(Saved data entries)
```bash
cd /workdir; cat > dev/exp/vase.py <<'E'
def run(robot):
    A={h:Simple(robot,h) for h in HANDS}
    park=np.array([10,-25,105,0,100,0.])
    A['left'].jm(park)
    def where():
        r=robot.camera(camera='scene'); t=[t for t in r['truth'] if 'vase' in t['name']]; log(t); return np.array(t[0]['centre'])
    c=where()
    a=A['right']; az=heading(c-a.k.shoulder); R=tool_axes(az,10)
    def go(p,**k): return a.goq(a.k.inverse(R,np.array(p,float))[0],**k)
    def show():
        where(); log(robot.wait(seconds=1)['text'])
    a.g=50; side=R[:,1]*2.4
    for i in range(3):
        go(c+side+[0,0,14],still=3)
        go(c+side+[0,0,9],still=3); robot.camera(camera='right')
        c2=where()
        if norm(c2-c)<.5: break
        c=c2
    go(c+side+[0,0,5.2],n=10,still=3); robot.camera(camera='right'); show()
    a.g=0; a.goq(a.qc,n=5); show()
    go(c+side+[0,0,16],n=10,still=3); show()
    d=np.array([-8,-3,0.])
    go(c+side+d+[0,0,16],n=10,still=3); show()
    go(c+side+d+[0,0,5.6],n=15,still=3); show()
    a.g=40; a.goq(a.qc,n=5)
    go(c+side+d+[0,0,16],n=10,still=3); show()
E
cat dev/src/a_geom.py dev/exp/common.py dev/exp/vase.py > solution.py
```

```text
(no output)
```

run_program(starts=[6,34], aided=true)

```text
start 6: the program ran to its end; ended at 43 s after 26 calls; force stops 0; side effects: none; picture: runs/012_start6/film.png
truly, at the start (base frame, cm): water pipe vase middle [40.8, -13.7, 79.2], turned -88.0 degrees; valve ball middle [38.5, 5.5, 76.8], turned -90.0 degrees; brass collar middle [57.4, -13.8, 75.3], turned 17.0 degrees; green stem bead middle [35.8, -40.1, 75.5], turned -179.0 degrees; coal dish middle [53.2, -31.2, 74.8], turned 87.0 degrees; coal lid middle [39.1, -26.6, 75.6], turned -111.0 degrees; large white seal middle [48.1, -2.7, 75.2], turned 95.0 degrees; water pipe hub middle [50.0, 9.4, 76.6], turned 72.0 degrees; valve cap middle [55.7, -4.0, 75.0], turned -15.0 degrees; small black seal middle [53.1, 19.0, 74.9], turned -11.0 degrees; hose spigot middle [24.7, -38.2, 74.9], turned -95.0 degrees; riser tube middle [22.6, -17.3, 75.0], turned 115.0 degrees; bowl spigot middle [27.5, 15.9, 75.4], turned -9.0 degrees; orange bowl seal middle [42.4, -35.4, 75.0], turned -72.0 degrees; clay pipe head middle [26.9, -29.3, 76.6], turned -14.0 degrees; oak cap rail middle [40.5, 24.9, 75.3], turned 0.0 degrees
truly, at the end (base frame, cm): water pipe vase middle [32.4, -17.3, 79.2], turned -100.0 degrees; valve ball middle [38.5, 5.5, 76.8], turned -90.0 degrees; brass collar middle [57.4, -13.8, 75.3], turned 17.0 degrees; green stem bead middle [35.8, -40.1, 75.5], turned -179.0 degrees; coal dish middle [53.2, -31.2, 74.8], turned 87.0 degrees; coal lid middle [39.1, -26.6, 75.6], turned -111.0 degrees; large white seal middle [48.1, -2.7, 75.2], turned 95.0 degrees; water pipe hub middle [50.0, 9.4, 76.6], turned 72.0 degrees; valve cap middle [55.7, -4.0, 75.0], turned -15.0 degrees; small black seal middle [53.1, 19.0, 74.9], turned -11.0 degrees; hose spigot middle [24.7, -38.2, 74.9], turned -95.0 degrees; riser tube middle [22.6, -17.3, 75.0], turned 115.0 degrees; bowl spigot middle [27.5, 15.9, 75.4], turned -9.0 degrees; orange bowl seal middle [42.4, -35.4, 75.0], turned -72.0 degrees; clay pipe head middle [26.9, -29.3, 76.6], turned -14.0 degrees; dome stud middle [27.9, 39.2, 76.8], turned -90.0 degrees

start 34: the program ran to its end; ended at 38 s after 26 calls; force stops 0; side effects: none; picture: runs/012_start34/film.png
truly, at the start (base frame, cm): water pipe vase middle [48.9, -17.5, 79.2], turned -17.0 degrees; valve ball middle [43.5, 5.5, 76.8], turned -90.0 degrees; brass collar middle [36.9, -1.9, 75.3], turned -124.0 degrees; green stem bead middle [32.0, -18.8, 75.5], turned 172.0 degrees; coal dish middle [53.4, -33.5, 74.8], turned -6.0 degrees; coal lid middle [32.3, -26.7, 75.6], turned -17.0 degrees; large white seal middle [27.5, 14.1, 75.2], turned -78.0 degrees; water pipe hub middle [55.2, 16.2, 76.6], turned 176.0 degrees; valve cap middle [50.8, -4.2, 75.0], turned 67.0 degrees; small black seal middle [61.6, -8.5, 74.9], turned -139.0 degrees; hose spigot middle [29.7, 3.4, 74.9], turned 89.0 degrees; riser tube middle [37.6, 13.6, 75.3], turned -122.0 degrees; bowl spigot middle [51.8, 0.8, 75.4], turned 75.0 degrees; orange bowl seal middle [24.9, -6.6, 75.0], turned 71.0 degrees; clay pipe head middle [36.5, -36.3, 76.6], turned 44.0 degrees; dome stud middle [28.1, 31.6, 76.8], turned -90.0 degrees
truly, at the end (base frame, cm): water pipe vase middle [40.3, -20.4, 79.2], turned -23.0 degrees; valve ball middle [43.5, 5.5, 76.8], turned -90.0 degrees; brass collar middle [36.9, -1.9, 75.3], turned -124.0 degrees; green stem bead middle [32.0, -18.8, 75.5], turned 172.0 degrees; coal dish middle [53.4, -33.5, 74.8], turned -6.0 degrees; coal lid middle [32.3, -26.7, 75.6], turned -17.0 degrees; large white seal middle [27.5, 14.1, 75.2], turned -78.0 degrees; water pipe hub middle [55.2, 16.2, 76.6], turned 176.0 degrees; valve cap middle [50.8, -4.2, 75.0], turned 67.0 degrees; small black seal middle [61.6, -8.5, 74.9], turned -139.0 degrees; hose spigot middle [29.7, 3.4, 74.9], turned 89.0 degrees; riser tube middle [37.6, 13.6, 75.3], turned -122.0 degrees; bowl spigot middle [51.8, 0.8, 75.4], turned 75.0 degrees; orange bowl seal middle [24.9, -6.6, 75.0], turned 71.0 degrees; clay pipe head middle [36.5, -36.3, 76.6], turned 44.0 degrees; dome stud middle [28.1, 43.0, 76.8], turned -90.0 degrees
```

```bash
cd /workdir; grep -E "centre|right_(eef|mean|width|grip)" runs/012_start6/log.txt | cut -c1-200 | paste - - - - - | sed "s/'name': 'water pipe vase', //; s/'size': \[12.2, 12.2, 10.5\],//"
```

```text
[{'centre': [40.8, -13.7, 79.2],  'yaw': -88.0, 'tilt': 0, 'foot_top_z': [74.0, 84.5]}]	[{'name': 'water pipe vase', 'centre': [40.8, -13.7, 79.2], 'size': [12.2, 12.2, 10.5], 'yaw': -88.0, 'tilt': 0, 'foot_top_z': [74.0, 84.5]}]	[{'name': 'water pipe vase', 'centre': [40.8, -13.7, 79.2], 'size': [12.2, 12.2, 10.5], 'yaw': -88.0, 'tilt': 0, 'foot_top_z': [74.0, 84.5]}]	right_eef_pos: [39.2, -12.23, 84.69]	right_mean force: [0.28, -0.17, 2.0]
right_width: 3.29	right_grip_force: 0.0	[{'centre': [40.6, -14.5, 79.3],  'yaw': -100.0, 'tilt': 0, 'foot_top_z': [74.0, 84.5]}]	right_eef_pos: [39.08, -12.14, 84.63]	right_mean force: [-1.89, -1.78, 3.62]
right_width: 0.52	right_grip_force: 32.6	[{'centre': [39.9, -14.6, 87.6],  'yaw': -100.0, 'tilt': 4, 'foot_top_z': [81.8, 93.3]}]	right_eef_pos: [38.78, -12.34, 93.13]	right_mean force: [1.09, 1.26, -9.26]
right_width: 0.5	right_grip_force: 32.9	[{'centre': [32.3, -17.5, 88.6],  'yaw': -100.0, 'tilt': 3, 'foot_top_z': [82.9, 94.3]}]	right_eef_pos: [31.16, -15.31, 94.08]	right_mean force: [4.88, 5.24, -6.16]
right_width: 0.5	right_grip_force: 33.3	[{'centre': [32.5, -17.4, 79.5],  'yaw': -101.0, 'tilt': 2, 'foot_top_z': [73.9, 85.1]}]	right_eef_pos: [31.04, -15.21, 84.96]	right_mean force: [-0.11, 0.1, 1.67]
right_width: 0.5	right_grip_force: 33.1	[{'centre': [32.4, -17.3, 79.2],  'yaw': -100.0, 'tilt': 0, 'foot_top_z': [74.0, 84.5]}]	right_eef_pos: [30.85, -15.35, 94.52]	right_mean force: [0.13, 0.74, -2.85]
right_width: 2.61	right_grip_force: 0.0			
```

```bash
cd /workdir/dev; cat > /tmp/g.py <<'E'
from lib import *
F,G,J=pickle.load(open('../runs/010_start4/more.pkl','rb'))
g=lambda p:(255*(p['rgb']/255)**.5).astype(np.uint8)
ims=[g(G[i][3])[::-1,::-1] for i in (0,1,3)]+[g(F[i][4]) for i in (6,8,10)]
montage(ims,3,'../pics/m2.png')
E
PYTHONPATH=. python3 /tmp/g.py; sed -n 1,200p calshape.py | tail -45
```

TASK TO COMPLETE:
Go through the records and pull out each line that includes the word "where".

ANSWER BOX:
    def where():
    c=where()
        where(); log(robot.wait(seconds=1)['text'])
        c2=where()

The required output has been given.